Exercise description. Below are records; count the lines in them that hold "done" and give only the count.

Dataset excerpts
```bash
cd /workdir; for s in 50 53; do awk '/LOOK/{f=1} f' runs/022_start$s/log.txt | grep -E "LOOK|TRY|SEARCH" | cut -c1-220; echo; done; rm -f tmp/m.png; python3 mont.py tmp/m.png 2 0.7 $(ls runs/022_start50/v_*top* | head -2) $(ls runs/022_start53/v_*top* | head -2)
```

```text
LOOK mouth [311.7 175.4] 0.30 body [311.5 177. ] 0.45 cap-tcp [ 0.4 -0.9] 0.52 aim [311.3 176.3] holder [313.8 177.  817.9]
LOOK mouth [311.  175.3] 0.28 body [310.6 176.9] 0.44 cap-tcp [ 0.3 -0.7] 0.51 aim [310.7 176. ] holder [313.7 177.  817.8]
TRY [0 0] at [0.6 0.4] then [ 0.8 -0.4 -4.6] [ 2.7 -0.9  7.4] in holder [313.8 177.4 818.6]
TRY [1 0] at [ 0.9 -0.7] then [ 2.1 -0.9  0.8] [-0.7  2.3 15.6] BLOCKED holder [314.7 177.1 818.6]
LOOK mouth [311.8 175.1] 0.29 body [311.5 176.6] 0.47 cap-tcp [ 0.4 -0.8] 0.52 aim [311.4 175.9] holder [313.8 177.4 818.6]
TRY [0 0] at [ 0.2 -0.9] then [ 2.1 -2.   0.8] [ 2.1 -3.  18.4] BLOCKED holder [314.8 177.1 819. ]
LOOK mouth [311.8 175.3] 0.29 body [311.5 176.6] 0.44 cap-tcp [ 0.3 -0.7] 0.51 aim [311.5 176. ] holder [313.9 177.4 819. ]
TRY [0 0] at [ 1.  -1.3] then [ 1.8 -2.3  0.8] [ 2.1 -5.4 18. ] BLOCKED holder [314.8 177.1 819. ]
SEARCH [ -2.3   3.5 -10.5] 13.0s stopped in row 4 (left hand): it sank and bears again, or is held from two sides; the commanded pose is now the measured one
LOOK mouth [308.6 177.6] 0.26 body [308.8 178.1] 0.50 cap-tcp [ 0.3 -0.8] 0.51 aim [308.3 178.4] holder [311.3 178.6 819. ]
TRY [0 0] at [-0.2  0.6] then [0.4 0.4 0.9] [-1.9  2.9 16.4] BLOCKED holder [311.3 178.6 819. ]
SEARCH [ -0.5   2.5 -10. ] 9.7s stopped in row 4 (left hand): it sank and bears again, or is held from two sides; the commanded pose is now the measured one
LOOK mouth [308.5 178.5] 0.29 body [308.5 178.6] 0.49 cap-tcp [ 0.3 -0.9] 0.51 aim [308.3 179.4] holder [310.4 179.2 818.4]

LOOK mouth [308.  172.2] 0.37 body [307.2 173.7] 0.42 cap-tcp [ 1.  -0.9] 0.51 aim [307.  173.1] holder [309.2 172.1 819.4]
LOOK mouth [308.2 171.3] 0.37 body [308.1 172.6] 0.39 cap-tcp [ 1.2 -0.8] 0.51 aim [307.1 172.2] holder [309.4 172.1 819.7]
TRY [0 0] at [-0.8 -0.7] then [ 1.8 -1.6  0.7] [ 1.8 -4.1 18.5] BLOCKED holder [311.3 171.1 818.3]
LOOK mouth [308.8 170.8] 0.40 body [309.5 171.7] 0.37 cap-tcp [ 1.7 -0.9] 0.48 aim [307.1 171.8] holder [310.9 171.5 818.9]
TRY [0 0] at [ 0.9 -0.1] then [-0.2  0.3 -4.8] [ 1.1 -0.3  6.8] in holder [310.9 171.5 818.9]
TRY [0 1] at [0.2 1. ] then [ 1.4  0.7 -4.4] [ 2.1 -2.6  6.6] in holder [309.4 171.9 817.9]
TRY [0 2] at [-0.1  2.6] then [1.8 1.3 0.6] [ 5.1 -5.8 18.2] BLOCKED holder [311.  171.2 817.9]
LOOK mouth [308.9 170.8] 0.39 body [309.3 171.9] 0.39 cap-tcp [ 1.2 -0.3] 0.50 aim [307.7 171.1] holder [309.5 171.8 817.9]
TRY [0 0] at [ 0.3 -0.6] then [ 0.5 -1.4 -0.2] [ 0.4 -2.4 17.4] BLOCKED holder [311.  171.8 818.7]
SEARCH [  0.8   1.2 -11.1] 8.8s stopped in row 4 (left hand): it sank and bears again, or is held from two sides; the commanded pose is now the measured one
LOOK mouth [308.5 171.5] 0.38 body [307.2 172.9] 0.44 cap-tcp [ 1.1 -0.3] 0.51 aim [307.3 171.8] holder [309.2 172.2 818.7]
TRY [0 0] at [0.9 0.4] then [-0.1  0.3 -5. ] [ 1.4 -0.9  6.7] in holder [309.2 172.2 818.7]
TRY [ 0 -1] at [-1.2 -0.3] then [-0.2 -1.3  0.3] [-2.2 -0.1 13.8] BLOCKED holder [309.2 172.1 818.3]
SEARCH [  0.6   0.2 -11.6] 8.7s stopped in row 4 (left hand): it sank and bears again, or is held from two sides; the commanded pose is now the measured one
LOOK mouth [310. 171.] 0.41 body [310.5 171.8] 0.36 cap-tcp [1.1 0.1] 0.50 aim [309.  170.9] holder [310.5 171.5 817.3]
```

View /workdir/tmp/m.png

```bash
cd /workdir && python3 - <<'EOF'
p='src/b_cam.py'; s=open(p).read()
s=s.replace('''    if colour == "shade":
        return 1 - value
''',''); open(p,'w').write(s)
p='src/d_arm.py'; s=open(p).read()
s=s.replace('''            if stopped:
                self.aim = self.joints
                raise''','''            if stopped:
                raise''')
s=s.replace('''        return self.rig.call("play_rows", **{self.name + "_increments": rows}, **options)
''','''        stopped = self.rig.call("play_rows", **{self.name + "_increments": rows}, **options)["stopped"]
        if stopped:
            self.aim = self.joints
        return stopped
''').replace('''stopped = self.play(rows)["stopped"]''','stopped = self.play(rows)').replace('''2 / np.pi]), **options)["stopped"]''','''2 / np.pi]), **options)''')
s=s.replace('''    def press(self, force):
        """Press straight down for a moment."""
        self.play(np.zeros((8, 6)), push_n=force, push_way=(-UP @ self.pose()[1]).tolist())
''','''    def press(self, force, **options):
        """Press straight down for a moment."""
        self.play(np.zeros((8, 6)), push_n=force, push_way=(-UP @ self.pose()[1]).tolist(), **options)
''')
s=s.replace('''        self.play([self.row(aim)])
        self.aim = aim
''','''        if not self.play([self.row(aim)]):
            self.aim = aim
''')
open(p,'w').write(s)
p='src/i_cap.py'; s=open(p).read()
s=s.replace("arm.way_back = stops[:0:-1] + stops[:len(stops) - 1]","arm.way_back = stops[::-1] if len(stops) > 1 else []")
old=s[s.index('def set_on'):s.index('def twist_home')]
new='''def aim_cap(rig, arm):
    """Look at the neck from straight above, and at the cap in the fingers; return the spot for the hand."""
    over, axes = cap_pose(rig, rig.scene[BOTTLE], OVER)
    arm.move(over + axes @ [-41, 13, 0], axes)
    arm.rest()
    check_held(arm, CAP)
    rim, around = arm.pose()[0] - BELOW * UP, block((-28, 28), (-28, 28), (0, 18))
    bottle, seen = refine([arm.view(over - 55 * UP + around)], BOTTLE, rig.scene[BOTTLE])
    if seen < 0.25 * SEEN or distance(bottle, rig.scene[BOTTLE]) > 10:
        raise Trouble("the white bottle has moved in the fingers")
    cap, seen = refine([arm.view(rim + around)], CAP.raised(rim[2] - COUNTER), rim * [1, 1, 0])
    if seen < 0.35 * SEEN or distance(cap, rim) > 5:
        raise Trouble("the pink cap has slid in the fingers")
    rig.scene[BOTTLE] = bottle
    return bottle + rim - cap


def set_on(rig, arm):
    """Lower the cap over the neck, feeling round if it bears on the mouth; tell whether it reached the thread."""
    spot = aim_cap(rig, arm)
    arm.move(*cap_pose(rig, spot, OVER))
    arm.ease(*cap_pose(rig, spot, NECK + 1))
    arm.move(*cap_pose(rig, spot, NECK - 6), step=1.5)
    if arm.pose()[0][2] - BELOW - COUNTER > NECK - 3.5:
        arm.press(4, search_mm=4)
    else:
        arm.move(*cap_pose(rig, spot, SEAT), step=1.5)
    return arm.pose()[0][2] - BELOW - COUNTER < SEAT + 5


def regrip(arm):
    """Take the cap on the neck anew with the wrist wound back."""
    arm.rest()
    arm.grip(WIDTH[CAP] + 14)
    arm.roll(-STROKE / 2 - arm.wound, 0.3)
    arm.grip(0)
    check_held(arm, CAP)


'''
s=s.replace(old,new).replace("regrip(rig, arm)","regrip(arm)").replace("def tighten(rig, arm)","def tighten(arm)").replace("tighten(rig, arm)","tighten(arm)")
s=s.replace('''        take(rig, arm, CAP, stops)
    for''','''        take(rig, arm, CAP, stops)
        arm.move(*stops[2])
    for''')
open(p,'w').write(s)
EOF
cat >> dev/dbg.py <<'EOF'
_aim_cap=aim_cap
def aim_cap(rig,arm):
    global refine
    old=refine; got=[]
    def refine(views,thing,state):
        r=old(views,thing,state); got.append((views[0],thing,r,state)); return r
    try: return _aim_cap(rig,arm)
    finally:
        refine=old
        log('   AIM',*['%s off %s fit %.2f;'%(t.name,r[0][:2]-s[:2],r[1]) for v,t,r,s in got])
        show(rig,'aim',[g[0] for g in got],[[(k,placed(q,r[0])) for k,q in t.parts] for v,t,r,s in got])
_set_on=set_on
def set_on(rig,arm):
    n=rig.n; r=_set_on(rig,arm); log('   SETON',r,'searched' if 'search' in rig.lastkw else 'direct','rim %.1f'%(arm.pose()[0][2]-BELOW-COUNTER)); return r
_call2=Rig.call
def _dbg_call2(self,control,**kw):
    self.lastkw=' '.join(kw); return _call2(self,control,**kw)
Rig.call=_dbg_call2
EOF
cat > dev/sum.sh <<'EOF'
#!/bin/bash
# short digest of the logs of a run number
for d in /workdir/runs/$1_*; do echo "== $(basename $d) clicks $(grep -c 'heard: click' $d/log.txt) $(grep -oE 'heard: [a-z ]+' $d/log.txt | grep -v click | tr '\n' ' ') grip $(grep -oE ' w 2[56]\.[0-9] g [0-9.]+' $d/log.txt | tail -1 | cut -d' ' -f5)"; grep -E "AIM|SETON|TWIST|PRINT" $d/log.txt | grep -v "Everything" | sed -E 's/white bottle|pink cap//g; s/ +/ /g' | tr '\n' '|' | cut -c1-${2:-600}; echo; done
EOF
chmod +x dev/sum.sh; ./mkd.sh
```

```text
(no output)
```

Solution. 2